Charles Adams Prince in his later years.

Prince’s Band/Orchestra was made up of some of the top instrumental talent of the day. Most of these men can likely be heard on this particular record: Vincent Buono (cornet), Leo Zimmerman (trombone), George Schweinfest and Marshall P. Lufsky (alternately flute and piccolo), Arthur Bergh and George Stehl (violin), Thomas Mills (xylophone, bells), Howard Kopp (xylophone, bells, drums), Thomas Hughes and William Tuson (clarinet), and Charles Schuetze (harp). While they primarily backed vocalists for Columbia, often without label credit, the band itself had a remarkable 80 instrumental recordings in the Top Forty hit charts between 1905 and 1923, including three #1 hits: “Ballin’ The Jack” in 1914 and “Hello, Hawaii, How Are You?” and “The Star-Spangled Banner” both in 1916.

For the return of Zayde’s Turntable I wanted to go back to the original spirit of this blog and the project that inspired it: to select a record at random from my collection, research it, record it digitally, and share it. When I pulled Columbia A-1485 out from the middle of the stack I was very happy to find the name Holst on one of the sides. Knowing the Columbia label was from around the time period of “The Planets” I got ahead of myself and thought it was Gustav Holst. It took several days of research for me to piece together the truth – though it would have been nice if Columbia had used a first name for the composer, as they did on the other side, or at least a first initial. Then, when I set to work on the reverse side I was flummoxed by the non-existent Rega. Even searches for pseudonyms of Charles Rega were fruitless. A careless typo led me to Milo Rega and then to Fred Hager. It’s not the first time I discovered a pseudonym on a record and, indeed, they were exceptionally common throughout the 20th century of recording.

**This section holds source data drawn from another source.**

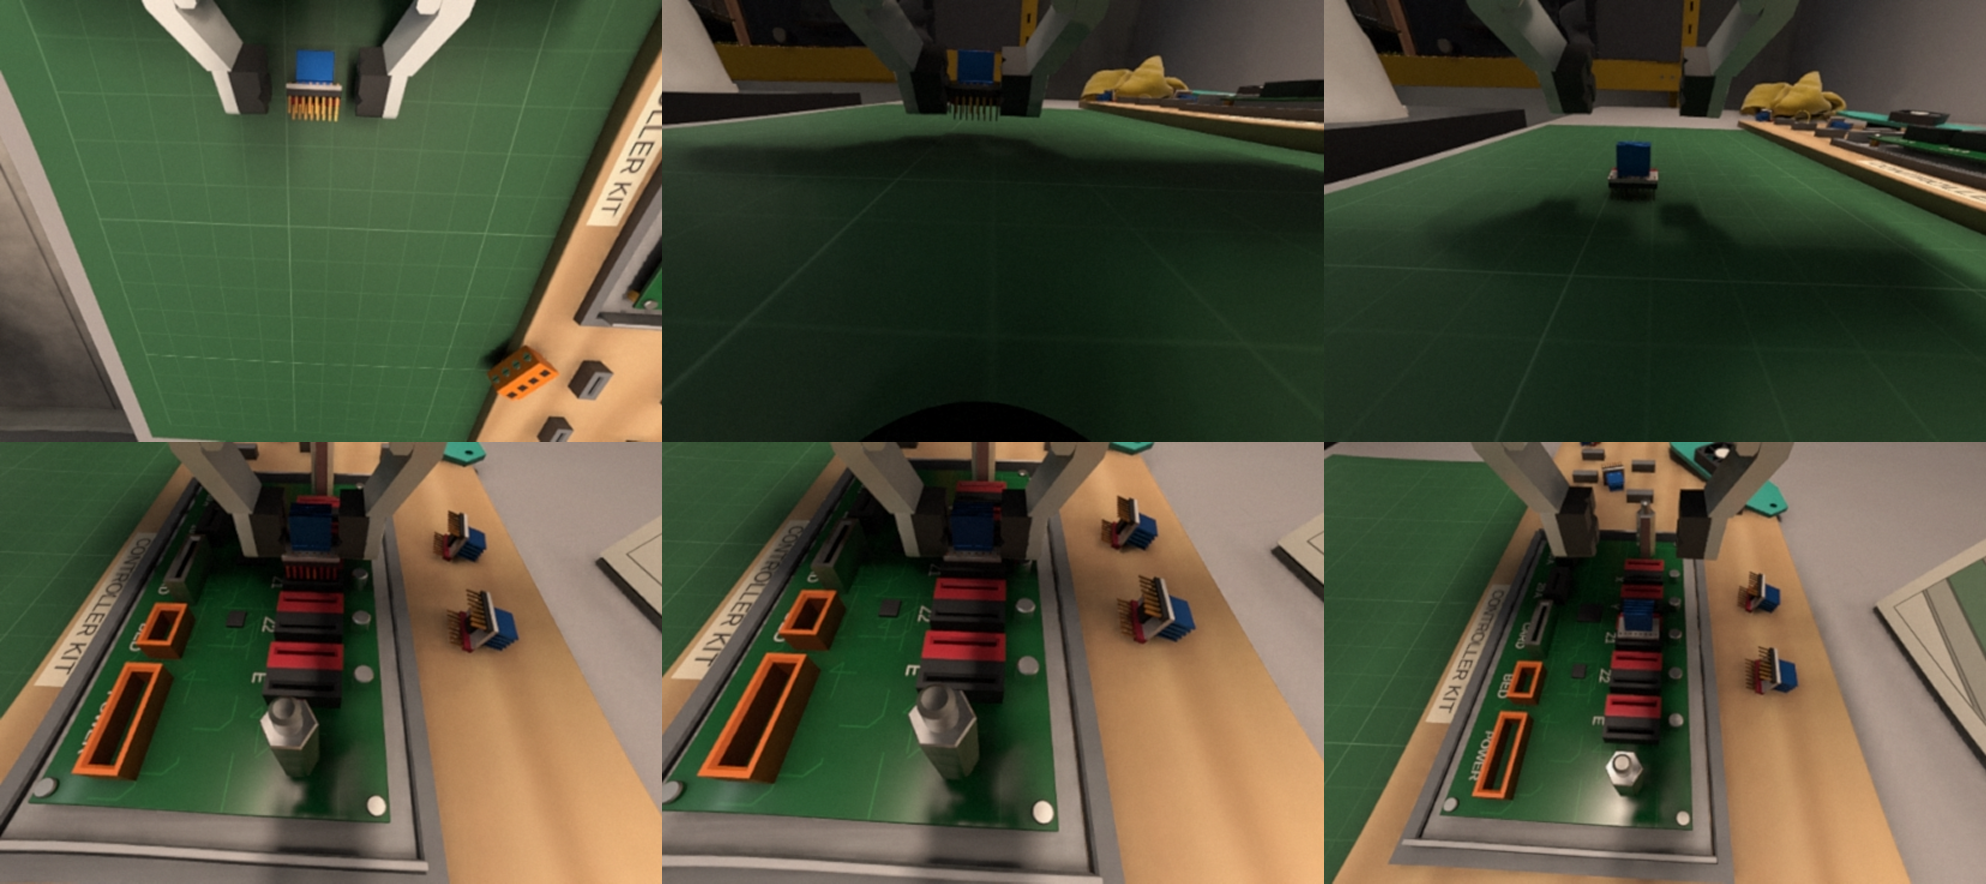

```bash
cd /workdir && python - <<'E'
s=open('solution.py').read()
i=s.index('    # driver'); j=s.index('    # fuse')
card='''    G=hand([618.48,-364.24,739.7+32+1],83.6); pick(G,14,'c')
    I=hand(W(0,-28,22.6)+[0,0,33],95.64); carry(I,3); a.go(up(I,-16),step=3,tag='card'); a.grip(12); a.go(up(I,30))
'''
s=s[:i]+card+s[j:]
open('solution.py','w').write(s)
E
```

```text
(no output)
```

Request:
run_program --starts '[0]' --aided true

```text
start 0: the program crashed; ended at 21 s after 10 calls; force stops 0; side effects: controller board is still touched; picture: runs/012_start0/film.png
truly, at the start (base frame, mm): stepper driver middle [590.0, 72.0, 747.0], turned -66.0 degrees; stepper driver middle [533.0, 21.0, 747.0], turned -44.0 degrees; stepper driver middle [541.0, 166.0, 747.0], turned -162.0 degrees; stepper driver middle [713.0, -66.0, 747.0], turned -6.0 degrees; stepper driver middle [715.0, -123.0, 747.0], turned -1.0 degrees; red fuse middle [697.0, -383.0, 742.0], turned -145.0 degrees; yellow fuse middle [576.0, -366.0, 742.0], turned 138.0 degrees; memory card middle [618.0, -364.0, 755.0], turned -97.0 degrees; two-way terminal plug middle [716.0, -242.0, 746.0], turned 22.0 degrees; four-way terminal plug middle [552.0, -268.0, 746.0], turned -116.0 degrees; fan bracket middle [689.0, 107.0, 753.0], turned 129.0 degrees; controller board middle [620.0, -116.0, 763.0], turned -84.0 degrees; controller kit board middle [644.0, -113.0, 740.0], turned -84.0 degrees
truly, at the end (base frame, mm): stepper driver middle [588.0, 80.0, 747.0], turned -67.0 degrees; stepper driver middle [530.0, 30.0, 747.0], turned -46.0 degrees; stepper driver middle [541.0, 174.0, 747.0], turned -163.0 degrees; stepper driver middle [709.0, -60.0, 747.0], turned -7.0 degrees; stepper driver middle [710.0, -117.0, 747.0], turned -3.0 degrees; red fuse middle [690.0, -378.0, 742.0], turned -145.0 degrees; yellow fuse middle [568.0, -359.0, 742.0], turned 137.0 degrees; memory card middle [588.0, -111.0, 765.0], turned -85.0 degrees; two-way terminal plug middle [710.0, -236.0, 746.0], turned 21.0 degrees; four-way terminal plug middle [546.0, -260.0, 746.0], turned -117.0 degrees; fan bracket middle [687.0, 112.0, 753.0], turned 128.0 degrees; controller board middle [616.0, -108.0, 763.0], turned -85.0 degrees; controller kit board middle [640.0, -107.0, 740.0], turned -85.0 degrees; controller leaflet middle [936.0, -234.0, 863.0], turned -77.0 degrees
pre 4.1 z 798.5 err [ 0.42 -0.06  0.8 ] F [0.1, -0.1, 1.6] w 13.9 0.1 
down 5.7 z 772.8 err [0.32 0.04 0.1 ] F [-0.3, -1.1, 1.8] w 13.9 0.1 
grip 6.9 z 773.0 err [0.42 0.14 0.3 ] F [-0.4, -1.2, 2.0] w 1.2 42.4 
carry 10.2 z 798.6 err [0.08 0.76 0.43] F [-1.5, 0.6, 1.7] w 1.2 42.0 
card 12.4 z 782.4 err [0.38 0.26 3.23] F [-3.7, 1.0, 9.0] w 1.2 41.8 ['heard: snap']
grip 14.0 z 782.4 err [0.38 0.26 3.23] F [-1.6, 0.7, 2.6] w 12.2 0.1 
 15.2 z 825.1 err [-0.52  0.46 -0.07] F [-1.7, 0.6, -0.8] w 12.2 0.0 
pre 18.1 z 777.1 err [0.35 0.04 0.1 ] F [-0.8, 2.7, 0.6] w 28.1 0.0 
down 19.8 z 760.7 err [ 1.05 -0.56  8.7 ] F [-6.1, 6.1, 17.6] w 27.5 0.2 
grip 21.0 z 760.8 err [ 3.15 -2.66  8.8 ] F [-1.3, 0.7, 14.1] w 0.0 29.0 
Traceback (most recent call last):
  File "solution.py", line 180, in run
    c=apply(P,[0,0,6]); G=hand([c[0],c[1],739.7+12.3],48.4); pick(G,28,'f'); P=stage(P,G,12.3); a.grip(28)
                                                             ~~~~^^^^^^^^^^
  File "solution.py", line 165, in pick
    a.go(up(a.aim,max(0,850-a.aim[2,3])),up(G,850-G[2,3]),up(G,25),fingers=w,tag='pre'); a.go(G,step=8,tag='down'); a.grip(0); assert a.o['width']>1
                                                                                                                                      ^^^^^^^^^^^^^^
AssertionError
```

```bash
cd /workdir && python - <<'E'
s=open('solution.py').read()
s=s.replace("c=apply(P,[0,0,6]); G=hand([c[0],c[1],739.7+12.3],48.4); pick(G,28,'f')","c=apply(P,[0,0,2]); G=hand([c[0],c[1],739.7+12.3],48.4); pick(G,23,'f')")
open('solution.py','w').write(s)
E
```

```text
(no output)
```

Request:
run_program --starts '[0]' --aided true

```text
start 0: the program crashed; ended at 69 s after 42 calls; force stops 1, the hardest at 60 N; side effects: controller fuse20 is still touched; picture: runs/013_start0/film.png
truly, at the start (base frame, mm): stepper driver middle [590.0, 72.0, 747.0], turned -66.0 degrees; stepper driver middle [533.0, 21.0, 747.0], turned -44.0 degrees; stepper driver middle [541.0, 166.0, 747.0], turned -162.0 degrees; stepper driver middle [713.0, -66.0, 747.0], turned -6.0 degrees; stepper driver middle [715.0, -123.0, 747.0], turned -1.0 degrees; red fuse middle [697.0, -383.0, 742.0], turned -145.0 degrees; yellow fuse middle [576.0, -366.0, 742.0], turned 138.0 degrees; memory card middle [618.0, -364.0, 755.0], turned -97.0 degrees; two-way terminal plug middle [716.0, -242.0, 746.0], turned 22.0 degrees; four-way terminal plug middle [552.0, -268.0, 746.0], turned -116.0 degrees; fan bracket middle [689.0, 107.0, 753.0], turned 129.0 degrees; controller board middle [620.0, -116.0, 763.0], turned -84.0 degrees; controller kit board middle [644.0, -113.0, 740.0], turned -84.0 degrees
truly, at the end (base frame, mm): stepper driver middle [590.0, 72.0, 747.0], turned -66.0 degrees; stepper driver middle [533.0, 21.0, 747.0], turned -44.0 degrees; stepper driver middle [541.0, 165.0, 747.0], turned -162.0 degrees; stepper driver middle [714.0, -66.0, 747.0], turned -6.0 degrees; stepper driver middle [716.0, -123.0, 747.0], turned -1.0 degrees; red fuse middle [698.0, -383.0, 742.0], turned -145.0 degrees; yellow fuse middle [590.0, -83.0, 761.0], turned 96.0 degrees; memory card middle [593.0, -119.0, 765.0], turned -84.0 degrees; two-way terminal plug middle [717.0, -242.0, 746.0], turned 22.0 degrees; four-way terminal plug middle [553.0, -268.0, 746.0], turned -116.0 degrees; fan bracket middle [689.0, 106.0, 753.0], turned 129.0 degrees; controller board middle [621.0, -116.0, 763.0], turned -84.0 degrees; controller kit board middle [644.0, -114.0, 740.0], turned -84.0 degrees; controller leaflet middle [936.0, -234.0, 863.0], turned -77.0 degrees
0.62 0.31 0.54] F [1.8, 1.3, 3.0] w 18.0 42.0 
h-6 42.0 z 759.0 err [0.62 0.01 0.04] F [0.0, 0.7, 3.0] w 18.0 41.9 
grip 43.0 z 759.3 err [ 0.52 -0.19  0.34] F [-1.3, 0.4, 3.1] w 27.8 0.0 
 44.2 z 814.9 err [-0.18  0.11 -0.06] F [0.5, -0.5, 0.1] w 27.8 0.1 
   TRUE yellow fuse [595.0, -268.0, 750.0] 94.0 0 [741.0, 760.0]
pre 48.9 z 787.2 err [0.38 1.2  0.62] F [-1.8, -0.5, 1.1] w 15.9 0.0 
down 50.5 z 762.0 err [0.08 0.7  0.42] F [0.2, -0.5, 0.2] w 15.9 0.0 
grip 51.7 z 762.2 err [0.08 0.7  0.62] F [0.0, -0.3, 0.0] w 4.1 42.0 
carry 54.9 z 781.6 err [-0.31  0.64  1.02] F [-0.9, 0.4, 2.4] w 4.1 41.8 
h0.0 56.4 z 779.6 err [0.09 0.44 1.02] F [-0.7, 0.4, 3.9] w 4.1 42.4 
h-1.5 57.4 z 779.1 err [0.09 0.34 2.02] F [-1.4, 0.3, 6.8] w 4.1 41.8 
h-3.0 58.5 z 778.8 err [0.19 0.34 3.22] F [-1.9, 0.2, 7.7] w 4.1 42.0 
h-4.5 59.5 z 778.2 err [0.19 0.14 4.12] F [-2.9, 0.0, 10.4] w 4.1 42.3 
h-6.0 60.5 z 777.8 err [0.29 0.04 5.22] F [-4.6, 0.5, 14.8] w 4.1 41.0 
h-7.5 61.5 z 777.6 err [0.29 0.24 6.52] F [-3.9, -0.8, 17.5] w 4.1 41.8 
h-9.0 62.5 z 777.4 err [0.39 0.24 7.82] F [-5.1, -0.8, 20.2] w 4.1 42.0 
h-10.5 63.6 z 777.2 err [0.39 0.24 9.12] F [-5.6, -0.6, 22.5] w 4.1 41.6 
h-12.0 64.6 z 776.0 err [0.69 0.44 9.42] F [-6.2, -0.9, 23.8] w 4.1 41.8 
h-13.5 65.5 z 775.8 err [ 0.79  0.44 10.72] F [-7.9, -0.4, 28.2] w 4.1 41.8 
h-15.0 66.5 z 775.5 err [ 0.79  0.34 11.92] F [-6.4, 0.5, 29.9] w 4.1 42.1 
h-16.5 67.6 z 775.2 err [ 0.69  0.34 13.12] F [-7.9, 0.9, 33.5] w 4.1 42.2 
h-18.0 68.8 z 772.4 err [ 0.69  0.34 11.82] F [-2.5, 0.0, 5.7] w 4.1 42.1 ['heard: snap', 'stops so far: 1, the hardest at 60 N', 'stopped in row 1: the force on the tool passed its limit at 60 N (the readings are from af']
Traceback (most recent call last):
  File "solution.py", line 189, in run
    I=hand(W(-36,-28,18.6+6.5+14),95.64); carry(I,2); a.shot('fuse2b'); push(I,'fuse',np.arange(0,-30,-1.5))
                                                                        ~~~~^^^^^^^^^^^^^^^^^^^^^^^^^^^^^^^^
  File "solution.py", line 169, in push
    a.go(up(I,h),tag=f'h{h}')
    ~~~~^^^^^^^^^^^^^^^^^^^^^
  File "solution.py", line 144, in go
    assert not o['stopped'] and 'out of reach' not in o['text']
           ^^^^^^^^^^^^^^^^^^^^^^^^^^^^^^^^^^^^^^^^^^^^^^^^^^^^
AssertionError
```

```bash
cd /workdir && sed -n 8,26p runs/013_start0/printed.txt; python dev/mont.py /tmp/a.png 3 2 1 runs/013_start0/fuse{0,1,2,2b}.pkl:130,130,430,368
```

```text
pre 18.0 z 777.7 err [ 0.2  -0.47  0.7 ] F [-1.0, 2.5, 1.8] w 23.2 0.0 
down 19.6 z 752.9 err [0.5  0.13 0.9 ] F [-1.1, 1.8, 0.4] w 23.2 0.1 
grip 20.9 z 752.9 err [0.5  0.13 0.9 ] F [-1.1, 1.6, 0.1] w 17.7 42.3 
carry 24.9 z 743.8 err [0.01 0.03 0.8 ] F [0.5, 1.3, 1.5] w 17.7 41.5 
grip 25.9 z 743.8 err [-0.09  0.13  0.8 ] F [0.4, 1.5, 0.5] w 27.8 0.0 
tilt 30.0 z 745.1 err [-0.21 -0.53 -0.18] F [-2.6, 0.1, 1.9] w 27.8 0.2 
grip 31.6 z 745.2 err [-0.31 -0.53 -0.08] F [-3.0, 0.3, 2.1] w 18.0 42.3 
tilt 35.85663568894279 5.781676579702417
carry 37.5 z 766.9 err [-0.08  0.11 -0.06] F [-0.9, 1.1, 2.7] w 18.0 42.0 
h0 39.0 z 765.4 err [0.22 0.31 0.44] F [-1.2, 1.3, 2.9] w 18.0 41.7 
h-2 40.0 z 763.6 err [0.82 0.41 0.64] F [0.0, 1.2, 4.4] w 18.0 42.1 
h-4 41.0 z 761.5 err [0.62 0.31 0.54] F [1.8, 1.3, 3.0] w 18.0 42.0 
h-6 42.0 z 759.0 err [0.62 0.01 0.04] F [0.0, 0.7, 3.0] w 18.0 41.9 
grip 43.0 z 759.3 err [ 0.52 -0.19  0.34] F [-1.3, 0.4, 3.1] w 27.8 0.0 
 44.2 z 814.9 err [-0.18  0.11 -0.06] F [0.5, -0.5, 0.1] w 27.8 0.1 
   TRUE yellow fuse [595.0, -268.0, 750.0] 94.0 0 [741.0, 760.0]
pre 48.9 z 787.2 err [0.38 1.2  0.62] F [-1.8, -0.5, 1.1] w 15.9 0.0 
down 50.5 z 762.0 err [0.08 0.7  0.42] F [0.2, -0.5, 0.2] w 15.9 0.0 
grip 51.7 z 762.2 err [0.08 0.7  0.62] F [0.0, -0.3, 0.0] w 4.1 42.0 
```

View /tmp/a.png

Still, when I started on this post, I thought it would be a simple one to research. But even the simplest look record on the surface may have an interesting historical mystery beneath. I am quite pleased to place online a recording of Eduard Holst’s “The Village Belles” that – to my knowledge – not only does not exist in audio format anywhere else, but has been lost to history as a song that he even wrote. Given his current obscurity and the volume of his work, of course, that’s not a real surprise. I’m also happy to have been able to connect the enigmatic Charles Rega with Fred Hager. The early Columbia A-series was known for having a sometimes odd combination of songs on a record or in a series of records. A-1485 is two instrumental pieces, sandwiched in the catalog between two other styles of music, and representing two very different – but equally mysterious (and strangely, at the same time, equally prolific) – composers. It may have been a bait and switch, but I have to say that I’m satisfied with the outcome.